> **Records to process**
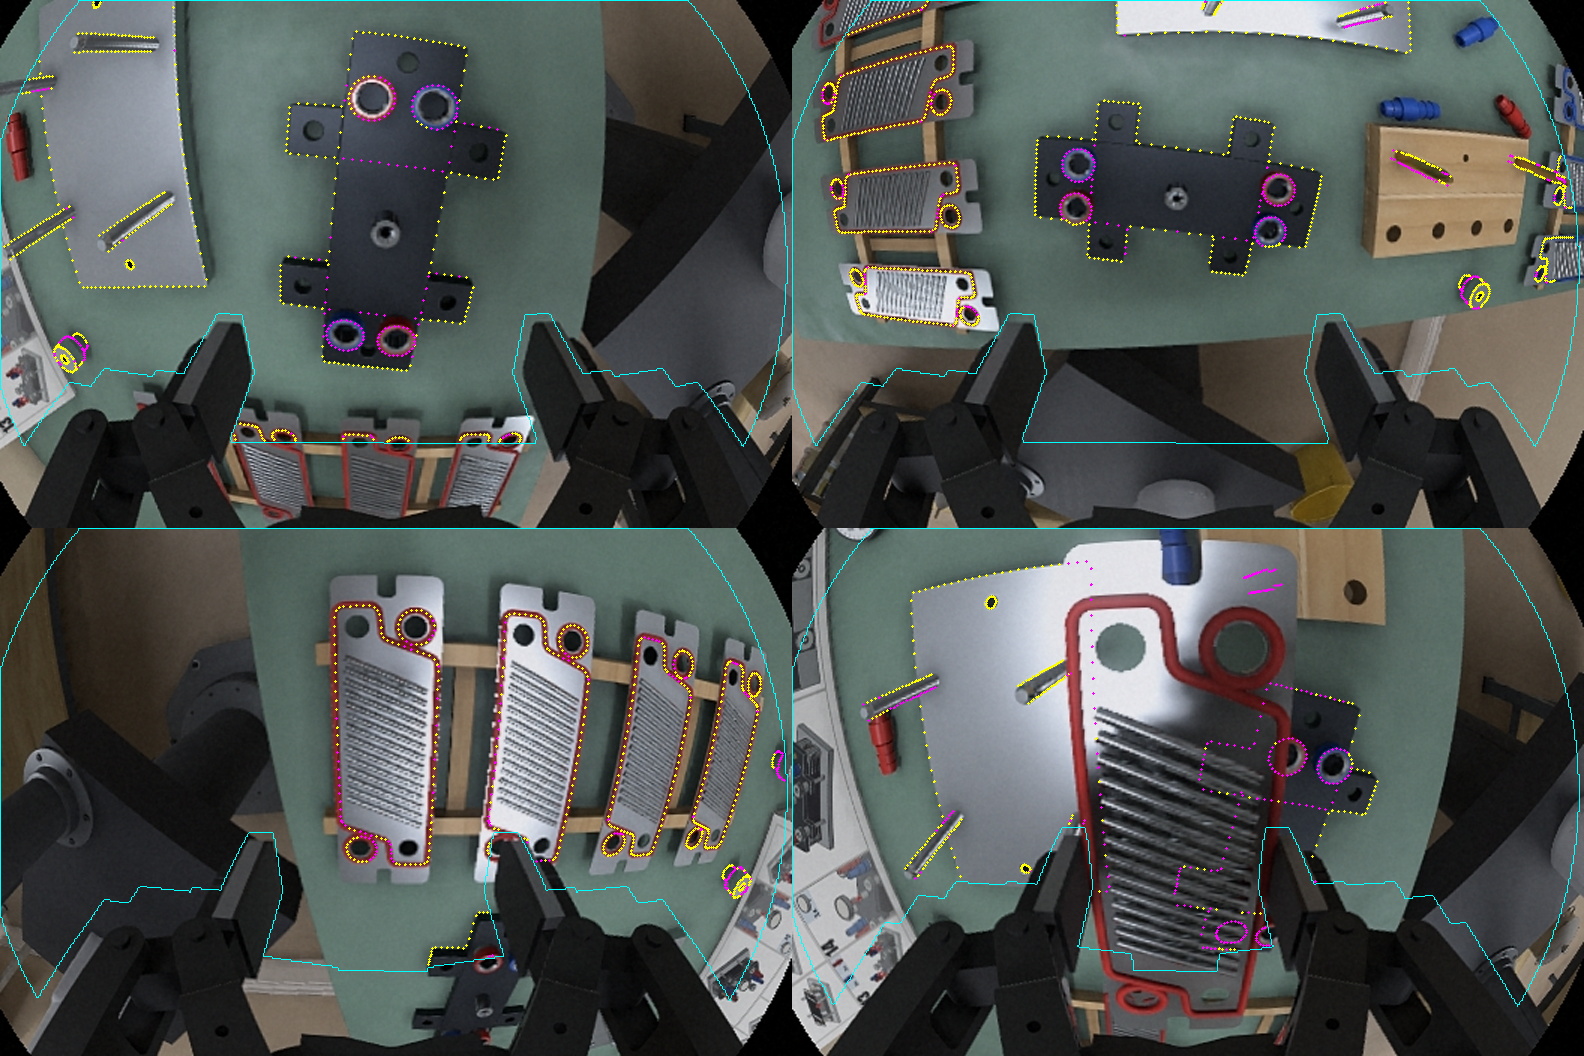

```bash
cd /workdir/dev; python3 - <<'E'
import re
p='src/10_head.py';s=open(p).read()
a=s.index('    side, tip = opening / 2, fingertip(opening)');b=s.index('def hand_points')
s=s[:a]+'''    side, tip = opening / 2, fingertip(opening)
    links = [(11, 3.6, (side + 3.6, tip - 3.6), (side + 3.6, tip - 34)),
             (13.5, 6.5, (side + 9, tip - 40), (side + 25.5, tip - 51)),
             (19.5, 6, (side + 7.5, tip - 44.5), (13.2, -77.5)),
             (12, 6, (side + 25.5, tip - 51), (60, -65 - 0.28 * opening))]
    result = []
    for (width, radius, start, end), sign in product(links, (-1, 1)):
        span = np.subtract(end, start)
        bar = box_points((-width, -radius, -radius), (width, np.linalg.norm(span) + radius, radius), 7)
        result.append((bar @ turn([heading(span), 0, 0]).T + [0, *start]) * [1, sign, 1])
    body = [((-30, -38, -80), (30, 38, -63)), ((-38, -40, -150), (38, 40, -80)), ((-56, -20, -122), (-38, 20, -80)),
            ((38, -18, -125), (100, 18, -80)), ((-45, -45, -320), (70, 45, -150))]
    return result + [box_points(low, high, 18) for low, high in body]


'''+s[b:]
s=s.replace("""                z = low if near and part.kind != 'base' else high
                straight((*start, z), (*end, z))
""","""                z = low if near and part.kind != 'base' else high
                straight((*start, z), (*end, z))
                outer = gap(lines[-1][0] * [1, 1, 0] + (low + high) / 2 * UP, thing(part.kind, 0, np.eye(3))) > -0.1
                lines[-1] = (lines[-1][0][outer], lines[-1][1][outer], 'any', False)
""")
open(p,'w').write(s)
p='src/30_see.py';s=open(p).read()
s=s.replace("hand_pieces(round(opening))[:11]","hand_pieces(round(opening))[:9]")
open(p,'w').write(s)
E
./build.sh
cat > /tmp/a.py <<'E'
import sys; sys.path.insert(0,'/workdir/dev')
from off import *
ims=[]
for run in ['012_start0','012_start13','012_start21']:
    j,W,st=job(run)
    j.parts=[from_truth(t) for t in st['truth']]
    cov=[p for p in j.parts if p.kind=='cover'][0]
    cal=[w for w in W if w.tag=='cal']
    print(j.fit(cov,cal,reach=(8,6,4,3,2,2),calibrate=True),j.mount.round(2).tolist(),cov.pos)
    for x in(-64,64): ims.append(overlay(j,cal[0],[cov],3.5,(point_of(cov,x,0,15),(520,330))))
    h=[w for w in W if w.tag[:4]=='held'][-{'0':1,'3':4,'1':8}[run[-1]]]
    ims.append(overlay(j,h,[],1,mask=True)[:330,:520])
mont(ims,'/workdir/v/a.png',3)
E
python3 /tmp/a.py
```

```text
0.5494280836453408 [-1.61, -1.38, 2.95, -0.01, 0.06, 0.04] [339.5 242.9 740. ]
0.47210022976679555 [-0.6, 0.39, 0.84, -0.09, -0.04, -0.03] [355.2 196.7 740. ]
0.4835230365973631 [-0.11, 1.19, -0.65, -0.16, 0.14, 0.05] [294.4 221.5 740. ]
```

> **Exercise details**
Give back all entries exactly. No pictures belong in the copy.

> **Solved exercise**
```bash
cd /workdir/dev; python3 - <<'E'
import re
p='src/10_head.py';s=open(p).read()
a=s.index('    side, tip = opening / 2, fingertip(opening)');b=s.index('def hand_points')
s=s[:a]+'''    side, tip = opening / 2, fingertip(opening)
    links = [(11, 3.6, (side + 3.6, tip - 3.6), (side + 3.6, tip - 34)),
             (13.5, 6.5, (side + 9, tip - 40), (side + 25.5, tip - 51)),
             (19.5, 6, (side + 7.5, tip - 44.5), (13.2, -77.5)),
             (12, 6, (side + 25.5, tip - 51), (60, -65 - 0.28 * opening))]
    result = []
    for (width, radius, start, end), sign in product(links, (-1, 1)):
        span = np.subtract(end, start)
        bar = box_points((-width, -radius, -radius), (width, np.linalg.norm(span) + radius, radius), 7)
        result.append((bar @ turn([heading(span), 0, 0]).T + [0, *start]) * [1, sign, 1])
    body = [((-30, -38, -80), (30, 38, -63)), ((-38, -40, -150), (38, 40, -80)), ((-56, -20, -122), (-38, 20, -80)),
            ((38, -18, -125), (100, 18, -80)), ((-45, -45, -320), (70, 45, -150))]
    return result + [box_points(low, high, 18) for low, high in body]


'''+s[b:]
s=s.replace("""                z = low if near and part.kind != 'base' else high
                straight((*start, z), (*end, z))
""","""                z = low if near and part.kind != 'base' else high
                straight((*start, z), (*end, z))
                outer = gap(lines[-1][0] * [1, 1, 0] + (low + high) / 2 * UP, thing(part.kind, 0, np.eye(3))) > -0.1
                lines[-1] = (lines[-1][0][outer], lines[-1][1][outer], 'any', False)
""")
open(p,'w').write(s)
p='src/30_see.py';s=open(p).read()
s=s.replace("hand_pieces(round(opening))[:11]","hand_pieces(round(opening))[:9]")
open(p,'w').write(s)
E
./build.sh
cat > /tmp/a.py <<'E'
import sys; sys.path.insert(0,'/workdir/dev')
from off import *
ims=[]
for run in ['012_start0','012_start13','012_start21']:
    j,W,st=job(run)
    j.parts=[from_truth(t) for t in st['truth']]
    cov=[p for p in j.parts if p.kind=='cover'][0]
    cal=[w for w in W if w.tag=='cal']
    print(j.fit(cov,cal,reach=(8,6,4,3,2,2),calibrate=True),j.mount.round(2).tolist(),cov.pos)
    for x in(-64,64): ims.append(overlay(j,cal[0],[cov],3.5,(point_of(cov,x,0,15),(520,330))))
    h=[w for w in W if w.tag[:4]=='held'][-{'0':1,'3':4,'1':8}[run[-1]]]
    ims.append(overlay(j,h,[],1,mask=True)[:330,:520])
mont(ims,'/workdir/v/a.png',3)
E
python3 /tmp/a.py
```

```text
0.5494280836453408 [-1.61, -1.38, 2.95, -0.01, 0.06, 0.04] [339.5 242.9 740. ]
0.47210022976679555 [-0.6, 0.39, 0.84, -0.09, -0.04, -0.03] [355.2 196.7 740. ]
0.4835230365973631 [-0.11, 1.19, -0.65, -0.16, 0.14, 0.05] [294.4 221.5 740. ]
```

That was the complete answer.